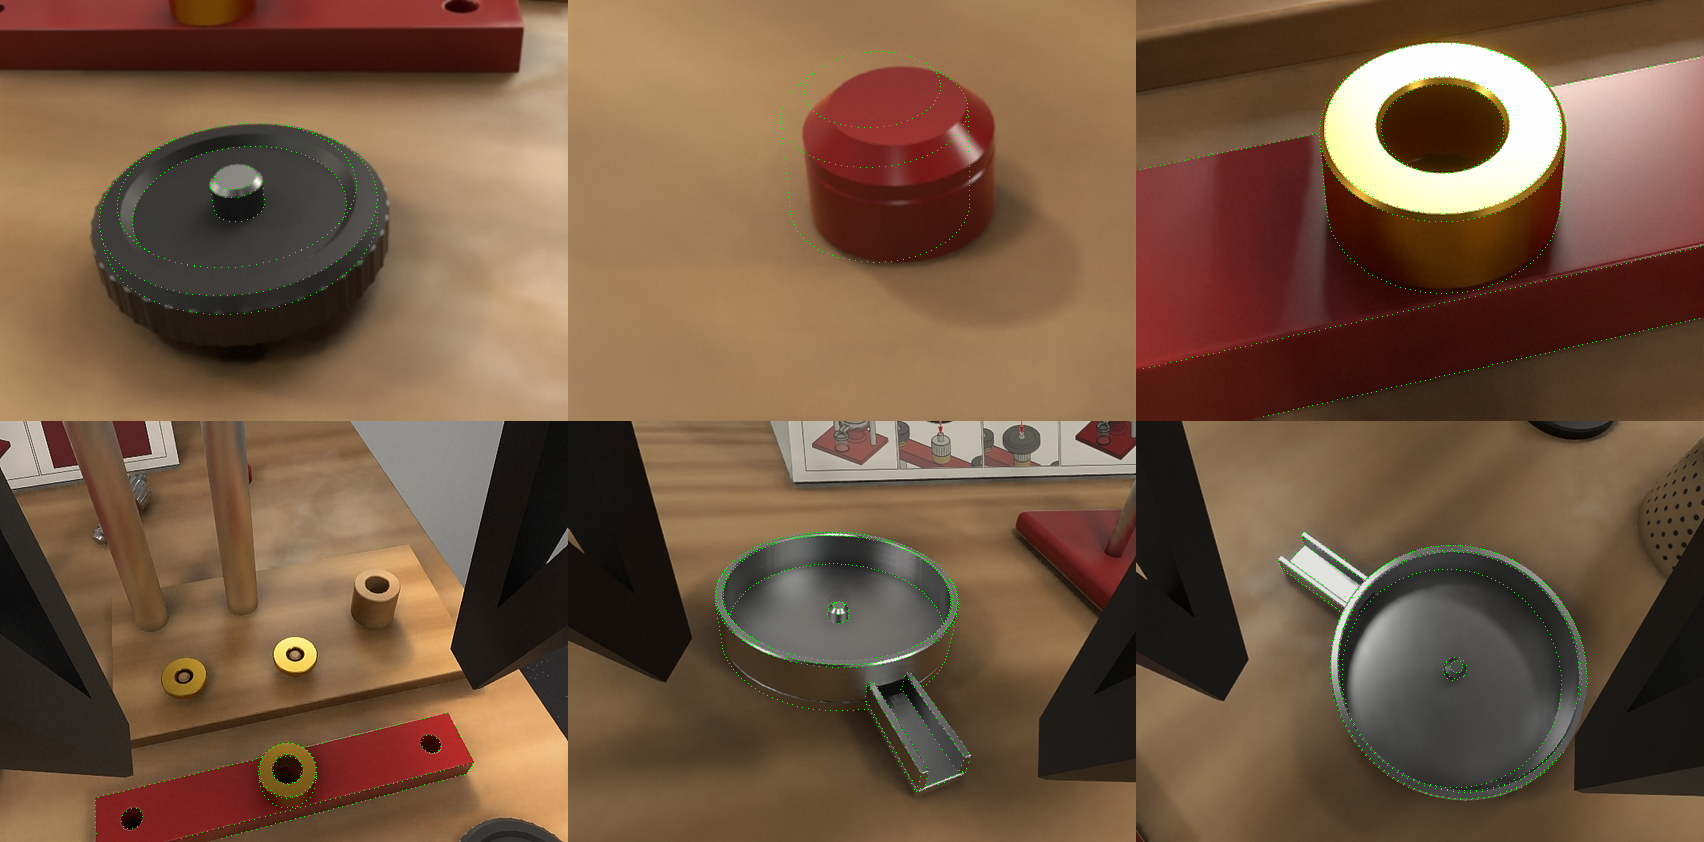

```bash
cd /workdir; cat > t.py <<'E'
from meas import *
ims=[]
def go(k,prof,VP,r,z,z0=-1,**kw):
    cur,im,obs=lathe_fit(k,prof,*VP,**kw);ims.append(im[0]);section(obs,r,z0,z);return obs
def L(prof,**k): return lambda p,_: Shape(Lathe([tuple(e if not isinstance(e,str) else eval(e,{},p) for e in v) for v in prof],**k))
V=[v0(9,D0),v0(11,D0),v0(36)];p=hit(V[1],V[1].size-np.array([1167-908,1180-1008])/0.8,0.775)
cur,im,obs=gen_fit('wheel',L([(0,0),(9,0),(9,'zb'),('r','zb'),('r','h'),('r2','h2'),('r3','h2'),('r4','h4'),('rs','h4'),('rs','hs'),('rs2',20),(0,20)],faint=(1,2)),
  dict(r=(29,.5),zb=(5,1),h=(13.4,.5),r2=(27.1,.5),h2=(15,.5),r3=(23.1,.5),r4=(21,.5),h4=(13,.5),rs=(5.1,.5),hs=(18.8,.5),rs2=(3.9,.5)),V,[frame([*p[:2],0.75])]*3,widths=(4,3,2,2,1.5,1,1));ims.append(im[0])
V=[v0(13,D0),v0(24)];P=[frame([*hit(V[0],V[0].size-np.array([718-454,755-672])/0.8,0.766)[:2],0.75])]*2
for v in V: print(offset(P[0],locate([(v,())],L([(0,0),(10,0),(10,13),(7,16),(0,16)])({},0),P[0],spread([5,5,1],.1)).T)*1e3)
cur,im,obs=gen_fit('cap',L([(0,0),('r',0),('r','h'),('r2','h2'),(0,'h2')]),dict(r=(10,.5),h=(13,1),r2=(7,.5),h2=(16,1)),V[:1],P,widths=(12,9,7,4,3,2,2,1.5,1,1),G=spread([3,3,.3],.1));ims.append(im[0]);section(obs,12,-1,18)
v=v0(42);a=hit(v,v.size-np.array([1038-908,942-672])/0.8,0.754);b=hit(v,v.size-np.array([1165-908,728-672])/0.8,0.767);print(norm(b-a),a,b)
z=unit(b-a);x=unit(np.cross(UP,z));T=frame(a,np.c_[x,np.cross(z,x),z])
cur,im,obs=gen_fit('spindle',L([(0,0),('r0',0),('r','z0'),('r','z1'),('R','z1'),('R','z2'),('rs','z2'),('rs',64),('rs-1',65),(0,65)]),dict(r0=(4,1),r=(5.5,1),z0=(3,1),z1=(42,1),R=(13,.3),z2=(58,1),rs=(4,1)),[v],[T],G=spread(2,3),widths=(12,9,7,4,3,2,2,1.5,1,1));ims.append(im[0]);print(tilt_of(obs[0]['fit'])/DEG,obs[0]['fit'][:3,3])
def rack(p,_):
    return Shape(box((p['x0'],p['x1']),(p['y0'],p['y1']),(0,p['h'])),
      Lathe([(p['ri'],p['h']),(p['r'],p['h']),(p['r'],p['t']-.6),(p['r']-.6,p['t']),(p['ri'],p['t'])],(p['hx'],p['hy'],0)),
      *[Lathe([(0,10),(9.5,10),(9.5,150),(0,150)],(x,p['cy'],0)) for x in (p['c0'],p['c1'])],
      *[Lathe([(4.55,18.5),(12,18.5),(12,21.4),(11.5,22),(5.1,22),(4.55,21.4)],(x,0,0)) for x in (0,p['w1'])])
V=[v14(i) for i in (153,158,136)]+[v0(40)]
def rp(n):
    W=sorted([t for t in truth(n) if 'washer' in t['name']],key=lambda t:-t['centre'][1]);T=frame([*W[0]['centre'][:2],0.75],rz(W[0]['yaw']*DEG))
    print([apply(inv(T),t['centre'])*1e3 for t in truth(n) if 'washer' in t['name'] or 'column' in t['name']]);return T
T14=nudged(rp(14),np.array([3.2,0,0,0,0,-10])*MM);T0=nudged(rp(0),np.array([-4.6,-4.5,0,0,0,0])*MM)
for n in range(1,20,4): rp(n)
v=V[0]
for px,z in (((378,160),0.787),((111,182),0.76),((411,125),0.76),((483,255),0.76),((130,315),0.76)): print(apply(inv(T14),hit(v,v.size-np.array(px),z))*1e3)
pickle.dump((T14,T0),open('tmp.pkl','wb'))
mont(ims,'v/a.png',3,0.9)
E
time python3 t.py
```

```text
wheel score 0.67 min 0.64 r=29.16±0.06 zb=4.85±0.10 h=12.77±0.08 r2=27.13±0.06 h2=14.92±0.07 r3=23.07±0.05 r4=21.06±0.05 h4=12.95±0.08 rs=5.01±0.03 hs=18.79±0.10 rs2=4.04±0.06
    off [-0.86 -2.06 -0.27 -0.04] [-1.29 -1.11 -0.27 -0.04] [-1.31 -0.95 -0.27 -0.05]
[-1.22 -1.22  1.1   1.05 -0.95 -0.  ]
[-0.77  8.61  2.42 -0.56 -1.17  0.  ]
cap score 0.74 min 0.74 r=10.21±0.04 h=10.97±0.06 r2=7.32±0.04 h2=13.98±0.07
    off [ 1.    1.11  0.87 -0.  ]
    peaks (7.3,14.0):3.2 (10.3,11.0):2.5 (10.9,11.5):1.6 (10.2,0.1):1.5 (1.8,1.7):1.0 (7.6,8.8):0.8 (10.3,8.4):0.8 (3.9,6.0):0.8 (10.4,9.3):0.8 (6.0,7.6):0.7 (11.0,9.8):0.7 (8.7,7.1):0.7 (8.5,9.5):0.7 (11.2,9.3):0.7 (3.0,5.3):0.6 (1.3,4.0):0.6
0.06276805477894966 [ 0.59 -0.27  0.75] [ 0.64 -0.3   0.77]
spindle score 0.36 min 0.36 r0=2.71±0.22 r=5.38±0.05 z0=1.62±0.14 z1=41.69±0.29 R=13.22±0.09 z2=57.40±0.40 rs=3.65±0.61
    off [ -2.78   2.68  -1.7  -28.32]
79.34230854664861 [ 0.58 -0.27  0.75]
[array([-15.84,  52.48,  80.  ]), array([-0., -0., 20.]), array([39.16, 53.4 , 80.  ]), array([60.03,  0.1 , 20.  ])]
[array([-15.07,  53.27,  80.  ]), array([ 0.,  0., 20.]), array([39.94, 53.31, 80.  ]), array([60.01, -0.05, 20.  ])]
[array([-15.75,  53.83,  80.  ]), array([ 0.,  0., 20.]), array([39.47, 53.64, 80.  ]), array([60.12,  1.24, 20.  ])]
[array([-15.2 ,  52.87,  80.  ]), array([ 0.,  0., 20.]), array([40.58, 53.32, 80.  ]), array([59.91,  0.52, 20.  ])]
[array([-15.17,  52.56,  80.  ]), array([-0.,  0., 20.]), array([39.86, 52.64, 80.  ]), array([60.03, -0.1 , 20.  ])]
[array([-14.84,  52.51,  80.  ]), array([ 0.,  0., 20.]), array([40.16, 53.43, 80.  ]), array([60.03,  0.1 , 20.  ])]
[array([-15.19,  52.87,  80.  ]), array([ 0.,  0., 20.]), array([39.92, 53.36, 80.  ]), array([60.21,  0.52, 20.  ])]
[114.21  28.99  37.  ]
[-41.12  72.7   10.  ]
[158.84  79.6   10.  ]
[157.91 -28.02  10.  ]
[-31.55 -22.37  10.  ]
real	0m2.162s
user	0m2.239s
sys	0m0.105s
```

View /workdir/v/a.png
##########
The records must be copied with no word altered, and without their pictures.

```bash
cd /workdir; cat > t.py <<'E'
from meas import *
ims=[]
def go(k,prof,VP,r,z,z0=-1,**kw):
    cur,im,obs=lathe_fit(k,prof,*VP,**kw);ims.append(im[0]);section(obs,r,z0,z);return obs
def L(prof,**k): return lambda p,_: Shape(Lathe([tuple(e if not isinstance(e,str) else eval(e,{},p) for e in v) for v in prof],**k))
V=[v0(9,D0),v0(11,D0),v0(36)];p=hit(V[1],V[1].size-np.array([1167-908,1180-1008])/0.8,0.775)
cur,im,obs=gen_fit('wheel',L([(0,0),(9,0),(9,'zb'),('r','zb'),('r','h'),('r2','h2'),('r3','h2'),('r4','h4'),('rs','h4'),('rs','hs'),('rs2',20),(0,20)],faint=(1,2)),
  dict(r=(29,.5),zb=(5,1),h=(13.4,.5),r2=(27.1,.5),h2=(15,.5),r3=(23.1,.5),r4=(21,.5),h4=(13,.5),rs=(5.1,.5),hs=(18.8,.5),rs2=(3.9,.5)),V,[frame([*p[:2],0.75])]*3,widths=(4,3,2,2,1.5,1,1));ims.append(im[0])
V=[v0(13,D0),v0(24)];P=[frame([*hit(V[0],V[0].size-np.array([718-454,755-672])/0.8,0.766)[:2],0.75])]*2
for v in V: print(offset(P[0],locate([(v,())],L([(0,0),(10,0),(10,13),(7,16),(0,16)])({},0),P[0],spread([5,5,1],.1)).T)*1e3)
cur,im,obs=gen_fit('cap',L([(0,0),('r',0),('r','h'),('r2','h2'),(0,'h2')]),dict(r=(10,.5),h=(13,1),r2=(7,.5),h2=(16,1)),V[:1],P,widths=(12,9,7,4,3,2,2,1.5,1,1),G=spread([3,3,.3],.1));ims.append(im[0]);section(obs,12,-1,18)
v=v0(42);a=hit(v,v.size-np.array([1038-908,942-672])/0.8,0.754);b=hit(v,v.size-np.array([1165-908,728-672])/0.8,0.767);print(norm(b-a),a,b)
z=unit(b-a);x=unit(np.cross(UP,z));T=frame(a,np.c_[x,np.cross(z,x),z])
cur,im,obs=gen_fit('spindle',L([(0,0),('r0',0),('r','z0'),('r','z1'),('R','z1'),('R','z2'),('rs','z2'),('rs',64),('rs-1',65),(0,65)]),dict(r0=(4,1),r=(5.5,1),z0=(3,1),z1=(42,1),R=(13,.3),z2=(58,1),rs=(4,1)),[v],[T],G=spread(2,3),widths=(12,9,7,4,3,2,2,1.5,1,1));ims.append(im[0]);print(tilt_of(obs[0]['fit'])/DEG,obs[0]['fit'][:3,3])
def rack(p,_):
    return Shape(box((p['x0'],p['x1']),(p['y0'],p['y1']),(0,p['h'])),
      Lathe([(p['ri'],p['h']),(p['r'],p['h']),(p['r'],p['t']-.6),(p['r']-.6,p['t']),(p['ri'],p['t'])],(p['hx'],p['hy'],0)),
      *[Lathe([(0,10),(9.5,10),(9.5,150),(0,150)],(x,p['cy'],0)) for x in (p['c0'],p['c1'])],
      *[Lathe([(4.55,18.5),(12,18.5),(12,21.4),(11.5,22),(5.1,22),(4.55,21.4)],(x,0,0)) for x in (0,p['w1'])])
V=[v14(i) for i in (153,158,136)]+[v0(40)]
def rp(n):
    W=sorted([t for t in truth(n) if 'washer' in t['name']],key=lambda t:-t['centre'][1]);T=frame([*W[0]['centre'][:2],0.75],rz(W[0]['yaw']*DEG))
    print([apply(inv(T),t['centre'])*1e3 for t in truth(n) if 'washer' in t['name'] or 'column' in t['name']]);return T
T14=nudged(rp(14),np.array([3.2,0,0,0,0,-10])*MM);T0=nudged(rp(0),np.array([-4.6,-4.5,0,0,0,0])*MM)
for n in range(1,20,4): rp(n)
v=V[0]
for px,z in (((378,160),0.787),((111,182),0.76),((411,125),0.76),((483,255),0.76),((130,315),0.76)): print(apply(inv(T14),hit(v,v.size-np.array(px),z))*1e3)
pickle.dump((T14,T0),open('tmp.pkl','wb'))
mont(ims,'v/a.png',3,0.9)
E
time python3 t.py
```

```text
wheel score 0.67 min 0.64 r=29.16±0.06 zb=4.85±0.10 h=12.77±0.08 r2=27.13±0.06 h2=14.92±0.07 r3=23.07±0.05 r4=21.06±0.05 h4=12.95±0.08 rs=5.01±0.03 hs=18.79±0.10 rs2=4.04±0.06
    off [-0.86 -2.06 -0.27 -0.04] [-1.29 -1.11 -0.27 -0.04] [-1.31 -0.95 -0.27 -0.05]
[-1.22 -1.22  1.1   1.05 -0.95 -0.  ]
[-0.77  8.61  2.42 -0.56 -1.17  0.  ]
cap score 0.74 min 0.74 r=10.21±0.04 h=10.97±0.06 r2=7.32±0.04 h2=13.98±0.07
    off [ 1.    1.11  0.87 -0.  ]
    peaks (7.3,14.0):3.2 (10.3,11.0):2.5 (10.9,11.5):1.6 (10.2,0.1):1.5 (1.8,1.7):1.0 (7.6,8.8):0.8 (10.3,8.4):0.8 (3.9,6.0):0.8 (10.4,9.3):0.8 (6.0,7.6):0.7 (11.0,9.8):0.7 (8.7,7.1):0.7 (8.5,9.5):0.7 (11.2,9.3):0.7 (3.0,5.3):0.6 (1.3,4.0):0.6
0.06276805477894966 [ 0.59 -0.27  0.75] [ 0.64 -0.3   0.77]
spindle score 0.36 min 0.36 r0=2.71±0.22 r=5.38±0.05 z0=1.62±0.14 z1=41.69±0.29 R=13.22±0.09 z2=57.40±0.40 rs=3.65±0.61
    off [ -2.78   2.68  -1.7  -28.32]
79.34230854664861 [ 0.58 -0.27  0.75]
[array([-15.84,  52.48,  80.  ]), array([-0., -0., 20.]), array([39.16, 53.4 , 80.  ]), array([60.03,  0.1 , 20.  ])]
[array([-15.07,  53.27,  80.  ]), array([ 0.,  0., 20.]), array([39.94, 53.31, 80.  ]), array([60.01, -0.05, 20.  ])]
[array([-15.75,  53.83,  80.  ]), array([ 0.,  0., 20.]), array([39.47, 53.64, 80.  ]), array([60.12,  1.24, 20.  ])]
[array([-15.2 ,  52.87,  80.  ]), array([ 0.,  0., 20.]), array([40.58, 53.32, 80.  ]), array([59.91,  0.52, 20.  ])]
[array([-15.17,  52.56,  80.  ]), array([-0.,  0., 20.]), array([39.86, 52.64, 80.  ]), array([60.03, -0.1 , 20.  ])]
[array([-14.84,  52.51,  80.  ]), array([ 0.,  0., 20.]), array([40.16, 53.43, 80.  ]), array([60.03,  0.1 , 20.  ])]
[array([-15.19,  52.87,  80.  ]), array([ 0.,  0., 20.]), array([39.92, 53.36, 80.  ]), array([60.21,  0.52, 20.  ])]
[114.21  28.99  37.  ]
[-41.12  72.7   10.  ]
[158.84  79.6   10.  ]
[157.91 -28.02  10.  ]
[-31.55 -22.37  10.  ]
real	0m2.162s
user	0m2.239s
sys	0m0.105s
```

View /workdir/v/a.png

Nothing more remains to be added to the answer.